Depuis une dizaine d’années, Anouck Grau travaille à la fois en tant que cheffe privée – pour des équipes de sport – et comme consultante en communication « pour tout ce qui est en lien avec l’alimentation ». Quand on lui demande comment définir la cuisine holistique, qu’elle prône sur son site Internet, la cheffe parle d’une cuisine qui « nourrit tous les sens » : « Quand on parle d’holistique, on parle de nourrir le corps, l’âme et l’esprit. »
Pour ses adeptes, la cuisine holistique ne se limite pas à une seule forme d’alimentation. « Il n’y a pas de définition dans le dictionnaire de ce qu’est la cuisine holistique. Chacun a la sienne », avoue Anouck Grau. Plus largement, la cuisine holistique s’intéresse à la haute valeur nutritive des aliments. « On va préférer un beaufort au lait de vaches qui ont été nourries naturellement à un camembert industriel », illustre la cheffe privée. Plusieurs autres éléments de la nutrition sont pris en compte, comme l’utilisation de produits de saison et pour la plupart biologiques. La cuisine holistique reposerait également en grande majorité sur une cuisine vegan. « 80 % environ », ajoute Anouck Grau. Jusque-là, rien de révolutionnaire.
Pas de miracle – Ce qui change réellement par rapport à une alimentation raisonnée est sûrement la prise en compte de l’humain dans sa globalité, d’où l’utilisation du terme « holistique ». « Quand nous parlons de cuisine holistique, au-delà de manger une alimentation à haute valeur nutritionnelle, c’est aussi l’état d’esprit dans lequel on mange », décrit Anouck Grau. Il faudrait donc privilégier la position assise pour manger et prendre le temps de profiter du repas : « Quand nous mangeons stressés, on sent qu’on a l’estomac noué et, de fait, on a du mal à digérer. »
Outre le corps, l’âme est un maillon essentiel pour les partisans de l’alimentation holistique. Pour Anouck Grau, cela passe par des loisirs comme le cinéma ou le théâtre, mais aussi par le fait de préserver son bien-être. « Il faut également se demander comment on se sent mentalement », ajoute-t-elle.

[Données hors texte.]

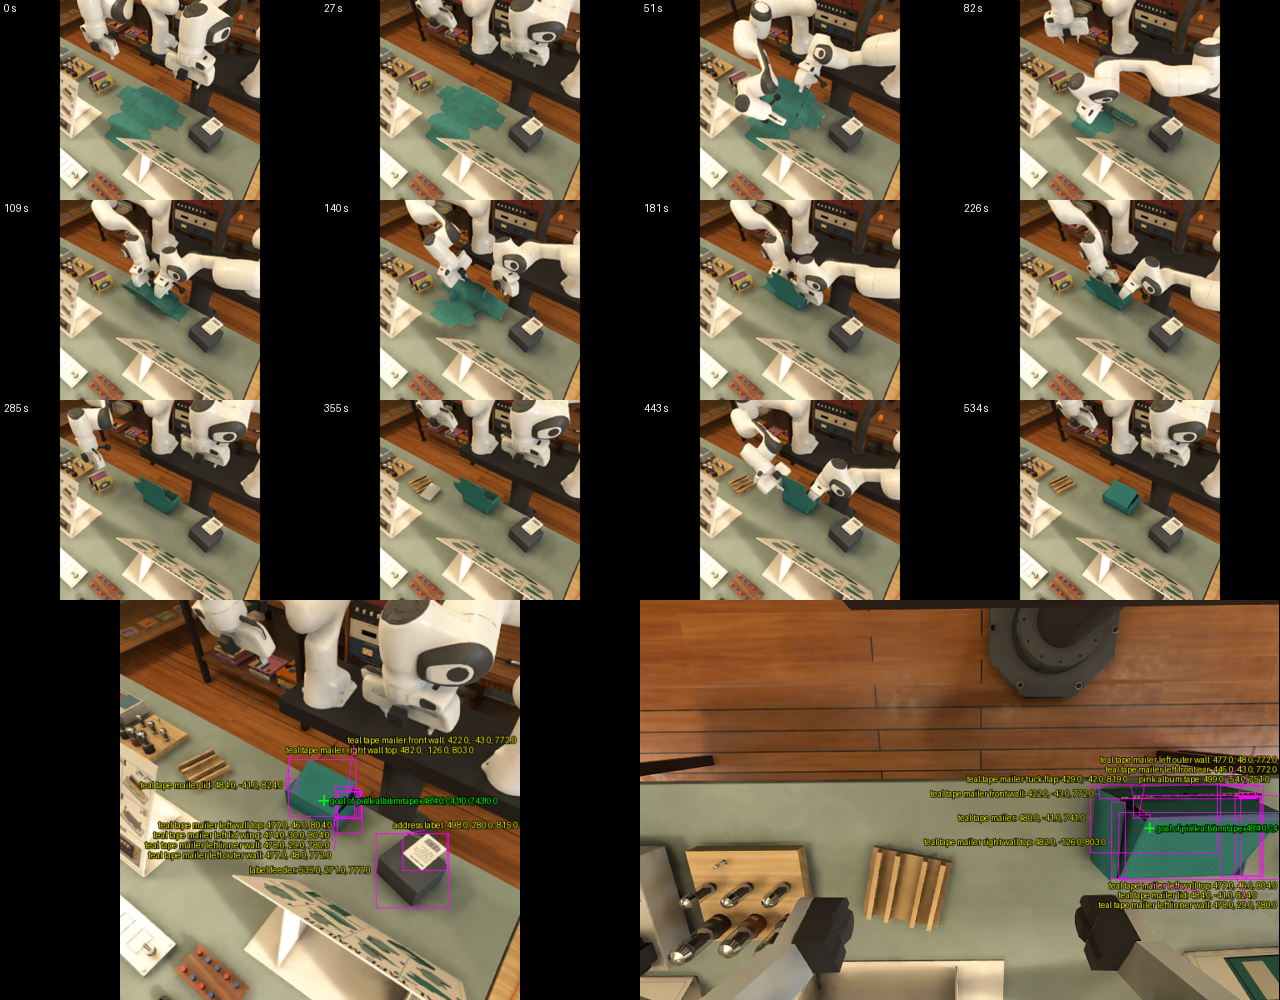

En réalité, le tout pour Anouck Grau est de soigner son hygiène de vie afin de limiter les risques de certaines alimentations sur la santé, par exemple les AVC (accidents vasculaires cérébraux) ou d’infarctus. « Il n’y a pas d’aliment-médicament dans le sens où il ne faut pas manger des pommes pour aller mieux », tempère toutefois la spécialiste.
Eviter la pensée magique – Sur ce point, le professeur à AgroParisTech François Mariotti ne peut que confirmer ses propos. « Il faut éviter de tomber dans la pensée magique », alerte-t-il. L’expert en nutrition de santé publique avoue n’avoir jamais entendu parler du terme « cuisine holistique » auparavant. En nutrition, François Mariotti préfère davantage se tenir au langage scientifique. « Il y aura plutôt une phase d’épidémiologie où on va observer plusieurs facteurs autour de l’alimentation ou du sport, puis la phase où on va établir des convictions. On se dira par exemple « ça a l’air d’être bon pour la santé de manger des légumes ». »
Le tout est de rester dans le domaine scientifique qui cherche à associer la consommation à des états de santé. « La nutrition décrit des effets sur la santé, mais des effets très particuliers. Nous allons dire qu’une catégorie d’aliments est bénéfique pour la santé cardiovasculaire, par exemple les fruits ou les légumes. Ça, on le sait, on a des données qui associent la consommation de fruits et/ou de légumes à une moindre incidence de maladie. » D’autres essais scientifiques peuvent également être mis en place pour, par exemple, tenter de supprimer un aliment d’un régime alimentaire et observer les effets sur la santé de l’individu.